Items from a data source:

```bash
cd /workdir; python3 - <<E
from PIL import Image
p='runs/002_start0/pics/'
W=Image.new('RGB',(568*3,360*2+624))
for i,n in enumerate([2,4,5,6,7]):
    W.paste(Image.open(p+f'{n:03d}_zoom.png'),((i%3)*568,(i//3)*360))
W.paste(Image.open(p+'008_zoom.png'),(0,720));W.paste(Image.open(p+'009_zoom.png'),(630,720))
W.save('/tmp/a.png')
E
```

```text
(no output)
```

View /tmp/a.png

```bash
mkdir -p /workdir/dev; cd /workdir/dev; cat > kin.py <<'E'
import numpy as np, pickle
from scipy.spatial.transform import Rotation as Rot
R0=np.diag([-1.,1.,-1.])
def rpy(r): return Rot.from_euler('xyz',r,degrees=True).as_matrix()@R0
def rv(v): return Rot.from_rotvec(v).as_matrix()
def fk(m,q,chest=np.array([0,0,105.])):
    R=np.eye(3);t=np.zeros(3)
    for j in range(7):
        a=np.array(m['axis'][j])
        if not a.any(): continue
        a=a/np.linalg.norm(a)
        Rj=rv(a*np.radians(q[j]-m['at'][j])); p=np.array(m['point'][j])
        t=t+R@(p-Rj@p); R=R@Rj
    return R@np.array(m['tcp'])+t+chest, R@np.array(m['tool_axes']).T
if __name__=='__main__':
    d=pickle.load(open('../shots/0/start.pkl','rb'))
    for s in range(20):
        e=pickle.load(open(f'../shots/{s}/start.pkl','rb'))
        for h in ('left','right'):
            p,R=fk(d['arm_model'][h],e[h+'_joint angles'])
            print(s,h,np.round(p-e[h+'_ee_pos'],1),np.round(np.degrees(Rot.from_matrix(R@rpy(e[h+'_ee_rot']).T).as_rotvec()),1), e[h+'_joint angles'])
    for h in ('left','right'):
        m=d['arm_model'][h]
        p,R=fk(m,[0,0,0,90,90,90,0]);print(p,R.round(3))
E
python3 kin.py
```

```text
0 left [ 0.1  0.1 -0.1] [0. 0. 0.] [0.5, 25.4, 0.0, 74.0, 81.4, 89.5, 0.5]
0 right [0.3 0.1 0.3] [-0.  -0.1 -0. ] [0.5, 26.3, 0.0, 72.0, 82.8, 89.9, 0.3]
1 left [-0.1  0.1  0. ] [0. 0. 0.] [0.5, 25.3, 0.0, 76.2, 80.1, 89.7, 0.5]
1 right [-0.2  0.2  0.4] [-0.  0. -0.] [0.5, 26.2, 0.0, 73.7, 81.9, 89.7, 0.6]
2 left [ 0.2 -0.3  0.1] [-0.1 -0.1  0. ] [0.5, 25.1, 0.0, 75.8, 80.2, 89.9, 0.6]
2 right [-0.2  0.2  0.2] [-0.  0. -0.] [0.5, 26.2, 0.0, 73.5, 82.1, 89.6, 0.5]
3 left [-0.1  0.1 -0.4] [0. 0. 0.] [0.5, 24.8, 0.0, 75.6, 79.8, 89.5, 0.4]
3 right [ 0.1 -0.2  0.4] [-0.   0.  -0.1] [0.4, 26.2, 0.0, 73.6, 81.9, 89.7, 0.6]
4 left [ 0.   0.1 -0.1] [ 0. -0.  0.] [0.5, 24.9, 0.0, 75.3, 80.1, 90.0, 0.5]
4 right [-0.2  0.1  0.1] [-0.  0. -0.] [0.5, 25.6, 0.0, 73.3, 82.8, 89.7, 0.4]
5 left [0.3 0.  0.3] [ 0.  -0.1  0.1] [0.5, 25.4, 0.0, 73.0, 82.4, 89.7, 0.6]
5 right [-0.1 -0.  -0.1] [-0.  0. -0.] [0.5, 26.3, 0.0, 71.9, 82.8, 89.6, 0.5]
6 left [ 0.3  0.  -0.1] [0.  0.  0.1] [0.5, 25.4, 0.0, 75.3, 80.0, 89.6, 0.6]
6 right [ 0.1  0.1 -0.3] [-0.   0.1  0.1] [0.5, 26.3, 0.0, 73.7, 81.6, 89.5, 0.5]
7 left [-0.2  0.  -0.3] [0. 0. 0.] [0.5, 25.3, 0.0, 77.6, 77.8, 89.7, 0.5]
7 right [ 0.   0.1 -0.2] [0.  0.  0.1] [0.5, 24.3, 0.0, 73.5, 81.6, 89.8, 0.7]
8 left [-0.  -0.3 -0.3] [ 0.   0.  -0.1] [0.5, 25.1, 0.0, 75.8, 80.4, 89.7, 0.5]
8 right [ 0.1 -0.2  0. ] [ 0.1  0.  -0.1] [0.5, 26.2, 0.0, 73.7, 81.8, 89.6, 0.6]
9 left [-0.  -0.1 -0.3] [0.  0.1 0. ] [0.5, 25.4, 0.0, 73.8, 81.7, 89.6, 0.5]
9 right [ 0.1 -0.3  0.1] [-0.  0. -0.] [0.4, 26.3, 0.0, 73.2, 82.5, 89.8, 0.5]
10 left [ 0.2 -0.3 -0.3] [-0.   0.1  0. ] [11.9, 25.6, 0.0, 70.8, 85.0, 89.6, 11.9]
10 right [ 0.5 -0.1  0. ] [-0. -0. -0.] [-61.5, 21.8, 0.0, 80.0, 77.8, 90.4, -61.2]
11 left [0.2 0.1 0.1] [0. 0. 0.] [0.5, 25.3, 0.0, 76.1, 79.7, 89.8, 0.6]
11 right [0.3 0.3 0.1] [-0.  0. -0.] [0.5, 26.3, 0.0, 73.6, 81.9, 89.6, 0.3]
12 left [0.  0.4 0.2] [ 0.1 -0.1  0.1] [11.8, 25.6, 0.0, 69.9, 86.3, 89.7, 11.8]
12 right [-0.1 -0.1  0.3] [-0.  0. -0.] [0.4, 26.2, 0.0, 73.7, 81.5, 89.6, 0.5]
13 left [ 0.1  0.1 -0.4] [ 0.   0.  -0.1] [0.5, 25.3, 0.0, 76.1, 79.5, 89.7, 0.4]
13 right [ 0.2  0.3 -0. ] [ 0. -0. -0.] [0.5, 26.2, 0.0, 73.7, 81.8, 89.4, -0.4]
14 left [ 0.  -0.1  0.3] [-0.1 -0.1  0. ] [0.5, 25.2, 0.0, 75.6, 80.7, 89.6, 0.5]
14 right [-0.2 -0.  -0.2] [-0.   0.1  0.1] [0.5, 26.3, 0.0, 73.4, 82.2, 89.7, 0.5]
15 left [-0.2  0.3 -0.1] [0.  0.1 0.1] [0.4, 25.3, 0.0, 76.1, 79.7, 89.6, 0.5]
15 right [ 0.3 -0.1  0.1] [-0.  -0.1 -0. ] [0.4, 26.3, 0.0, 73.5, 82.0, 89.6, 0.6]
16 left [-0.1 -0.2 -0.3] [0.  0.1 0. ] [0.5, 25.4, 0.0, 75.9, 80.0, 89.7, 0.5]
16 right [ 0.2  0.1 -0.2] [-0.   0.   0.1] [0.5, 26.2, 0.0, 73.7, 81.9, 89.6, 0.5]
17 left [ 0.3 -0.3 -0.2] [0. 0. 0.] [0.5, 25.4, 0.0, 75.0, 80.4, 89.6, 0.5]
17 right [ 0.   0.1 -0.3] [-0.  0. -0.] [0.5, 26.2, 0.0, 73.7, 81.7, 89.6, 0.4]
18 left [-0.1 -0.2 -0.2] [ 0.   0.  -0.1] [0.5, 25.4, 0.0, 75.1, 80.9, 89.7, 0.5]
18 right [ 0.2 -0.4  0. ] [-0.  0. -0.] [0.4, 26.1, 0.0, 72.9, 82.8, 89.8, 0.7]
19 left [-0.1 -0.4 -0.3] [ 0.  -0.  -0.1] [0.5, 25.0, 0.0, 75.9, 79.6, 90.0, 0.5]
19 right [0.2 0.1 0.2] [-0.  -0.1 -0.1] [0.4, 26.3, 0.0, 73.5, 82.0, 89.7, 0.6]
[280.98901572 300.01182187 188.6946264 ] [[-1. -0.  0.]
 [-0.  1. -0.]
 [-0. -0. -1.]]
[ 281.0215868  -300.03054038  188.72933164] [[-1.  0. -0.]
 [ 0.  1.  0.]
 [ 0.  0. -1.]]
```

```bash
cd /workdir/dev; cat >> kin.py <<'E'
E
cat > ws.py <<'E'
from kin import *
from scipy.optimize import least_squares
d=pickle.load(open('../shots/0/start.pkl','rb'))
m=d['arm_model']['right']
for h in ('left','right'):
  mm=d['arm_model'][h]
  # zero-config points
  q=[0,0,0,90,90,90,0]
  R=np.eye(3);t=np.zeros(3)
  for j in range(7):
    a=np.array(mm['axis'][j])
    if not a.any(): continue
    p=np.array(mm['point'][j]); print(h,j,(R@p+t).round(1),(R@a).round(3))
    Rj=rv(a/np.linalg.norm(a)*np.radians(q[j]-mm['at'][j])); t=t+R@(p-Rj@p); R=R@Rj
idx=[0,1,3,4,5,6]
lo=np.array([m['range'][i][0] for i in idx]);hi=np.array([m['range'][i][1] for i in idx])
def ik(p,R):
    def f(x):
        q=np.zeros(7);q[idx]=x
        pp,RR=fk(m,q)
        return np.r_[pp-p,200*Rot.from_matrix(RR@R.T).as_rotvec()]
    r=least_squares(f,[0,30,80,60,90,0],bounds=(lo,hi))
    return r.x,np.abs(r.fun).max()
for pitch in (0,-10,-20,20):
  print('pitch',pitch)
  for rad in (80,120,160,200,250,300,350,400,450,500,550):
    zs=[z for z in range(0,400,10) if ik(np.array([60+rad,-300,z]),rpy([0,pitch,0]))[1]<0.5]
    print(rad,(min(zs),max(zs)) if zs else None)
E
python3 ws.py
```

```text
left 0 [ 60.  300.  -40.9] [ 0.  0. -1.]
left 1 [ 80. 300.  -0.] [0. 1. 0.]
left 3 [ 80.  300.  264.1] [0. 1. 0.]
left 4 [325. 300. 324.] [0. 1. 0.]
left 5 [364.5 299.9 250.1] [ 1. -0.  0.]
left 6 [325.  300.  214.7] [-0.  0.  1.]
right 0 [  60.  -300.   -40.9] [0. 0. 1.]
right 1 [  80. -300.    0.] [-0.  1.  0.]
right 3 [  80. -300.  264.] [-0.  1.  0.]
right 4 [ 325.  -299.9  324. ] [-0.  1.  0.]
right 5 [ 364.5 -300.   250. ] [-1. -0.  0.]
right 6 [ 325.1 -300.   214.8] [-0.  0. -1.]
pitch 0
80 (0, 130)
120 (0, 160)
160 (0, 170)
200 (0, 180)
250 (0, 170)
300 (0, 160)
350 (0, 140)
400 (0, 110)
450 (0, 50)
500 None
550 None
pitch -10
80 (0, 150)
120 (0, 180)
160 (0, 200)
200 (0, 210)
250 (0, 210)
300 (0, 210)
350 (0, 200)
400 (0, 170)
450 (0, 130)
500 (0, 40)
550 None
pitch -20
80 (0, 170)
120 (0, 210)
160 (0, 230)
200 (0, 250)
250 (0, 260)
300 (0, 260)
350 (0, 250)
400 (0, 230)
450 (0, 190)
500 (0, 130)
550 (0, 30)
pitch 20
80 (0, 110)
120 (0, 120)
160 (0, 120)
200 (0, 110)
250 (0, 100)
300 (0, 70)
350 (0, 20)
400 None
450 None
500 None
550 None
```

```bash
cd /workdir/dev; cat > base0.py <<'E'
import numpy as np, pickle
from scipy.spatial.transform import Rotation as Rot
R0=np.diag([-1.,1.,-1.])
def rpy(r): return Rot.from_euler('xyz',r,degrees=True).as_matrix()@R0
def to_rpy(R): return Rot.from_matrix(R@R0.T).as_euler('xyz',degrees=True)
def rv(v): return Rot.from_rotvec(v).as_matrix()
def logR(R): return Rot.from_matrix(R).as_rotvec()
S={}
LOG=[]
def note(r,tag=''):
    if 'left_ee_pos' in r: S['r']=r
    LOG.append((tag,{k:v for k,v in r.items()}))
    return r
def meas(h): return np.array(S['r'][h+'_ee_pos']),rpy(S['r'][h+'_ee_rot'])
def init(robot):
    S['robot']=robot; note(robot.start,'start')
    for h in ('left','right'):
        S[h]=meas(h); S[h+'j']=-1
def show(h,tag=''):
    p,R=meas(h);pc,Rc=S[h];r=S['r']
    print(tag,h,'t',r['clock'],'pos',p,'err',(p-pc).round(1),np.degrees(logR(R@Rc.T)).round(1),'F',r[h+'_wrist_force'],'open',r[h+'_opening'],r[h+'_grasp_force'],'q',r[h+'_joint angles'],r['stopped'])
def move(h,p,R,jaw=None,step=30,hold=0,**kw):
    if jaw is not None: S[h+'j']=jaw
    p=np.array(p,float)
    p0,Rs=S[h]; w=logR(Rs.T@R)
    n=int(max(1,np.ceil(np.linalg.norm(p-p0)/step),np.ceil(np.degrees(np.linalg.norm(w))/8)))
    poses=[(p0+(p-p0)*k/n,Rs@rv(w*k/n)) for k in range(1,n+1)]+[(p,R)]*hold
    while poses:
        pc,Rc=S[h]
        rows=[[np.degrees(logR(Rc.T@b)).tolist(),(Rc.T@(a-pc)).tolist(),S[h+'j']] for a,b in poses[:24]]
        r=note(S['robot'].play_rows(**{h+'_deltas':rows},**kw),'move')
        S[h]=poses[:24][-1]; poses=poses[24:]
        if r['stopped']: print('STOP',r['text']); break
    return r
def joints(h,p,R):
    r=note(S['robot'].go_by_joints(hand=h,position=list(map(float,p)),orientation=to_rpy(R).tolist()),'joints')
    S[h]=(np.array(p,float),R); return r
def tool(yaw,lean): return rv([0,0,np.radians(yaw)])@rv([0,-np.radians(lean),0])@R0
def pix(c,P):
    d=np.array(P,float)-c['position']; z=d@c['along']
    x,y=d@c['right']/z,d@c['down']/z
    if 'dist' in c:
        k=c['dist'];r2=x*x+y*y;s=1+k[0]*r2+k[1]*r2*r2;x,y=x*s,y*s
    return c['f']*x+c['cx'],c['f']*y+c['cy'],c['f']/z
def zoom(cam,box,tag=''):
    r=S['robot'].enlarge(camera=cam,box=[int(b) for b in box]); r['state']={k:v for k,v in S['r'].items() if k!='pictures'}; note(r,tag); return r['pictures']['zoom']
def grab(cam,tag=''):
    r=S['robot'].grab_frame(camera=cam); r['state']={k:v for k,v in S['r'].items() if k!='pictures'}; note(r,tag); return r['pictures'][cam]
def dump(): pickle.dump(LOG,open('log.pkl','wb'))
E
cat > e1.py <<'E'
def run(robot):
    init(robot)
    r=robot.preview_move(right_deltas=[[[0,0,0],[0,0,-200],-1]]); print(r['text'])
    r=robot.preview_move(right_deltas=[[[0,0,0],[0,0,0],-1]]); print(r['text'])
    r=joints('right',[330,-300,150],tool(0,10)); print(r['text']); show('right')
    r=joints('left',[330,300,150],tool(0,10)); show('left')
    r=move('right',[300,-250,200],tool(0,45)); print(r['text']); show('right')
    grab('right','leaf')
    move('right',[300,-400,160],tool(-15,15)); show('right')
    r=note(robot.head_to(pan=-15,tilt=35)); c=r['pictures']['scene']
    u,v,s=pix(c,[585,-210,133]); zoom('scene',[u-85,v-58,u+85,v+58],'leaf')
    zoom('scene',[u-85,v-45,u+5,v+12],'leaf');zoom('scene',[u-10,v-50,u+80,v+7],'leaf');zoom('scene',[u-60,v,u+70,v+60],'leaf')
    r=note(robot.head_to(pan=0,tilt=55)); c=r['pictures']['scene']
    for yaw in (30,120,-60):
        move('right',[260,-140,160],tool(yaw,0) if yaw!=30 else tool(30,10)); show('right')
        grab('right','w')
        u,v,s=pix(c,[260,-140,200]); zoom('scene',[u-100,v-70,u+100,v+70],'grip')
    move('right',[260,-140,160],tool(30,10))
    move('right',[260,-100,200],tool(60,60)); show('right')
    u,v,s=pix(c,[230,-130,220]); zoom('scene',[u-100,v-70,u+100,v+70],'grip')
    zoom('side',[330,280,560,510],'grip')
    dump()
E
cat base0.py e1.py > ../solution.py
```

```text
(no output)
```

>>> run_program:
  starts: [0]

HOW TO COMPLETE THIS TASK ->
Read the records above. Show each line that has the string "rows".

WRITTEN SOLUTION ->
        rows=[[np.degrees(logR(Rc.T@b)).tolist(),(Rc.T@(a-pc)).tolist(),S[h+'j']] for a,b in poses[:24]]
        r=note(S['robot'].play_rows(**{h+'_deltas':rows},**kw),'move')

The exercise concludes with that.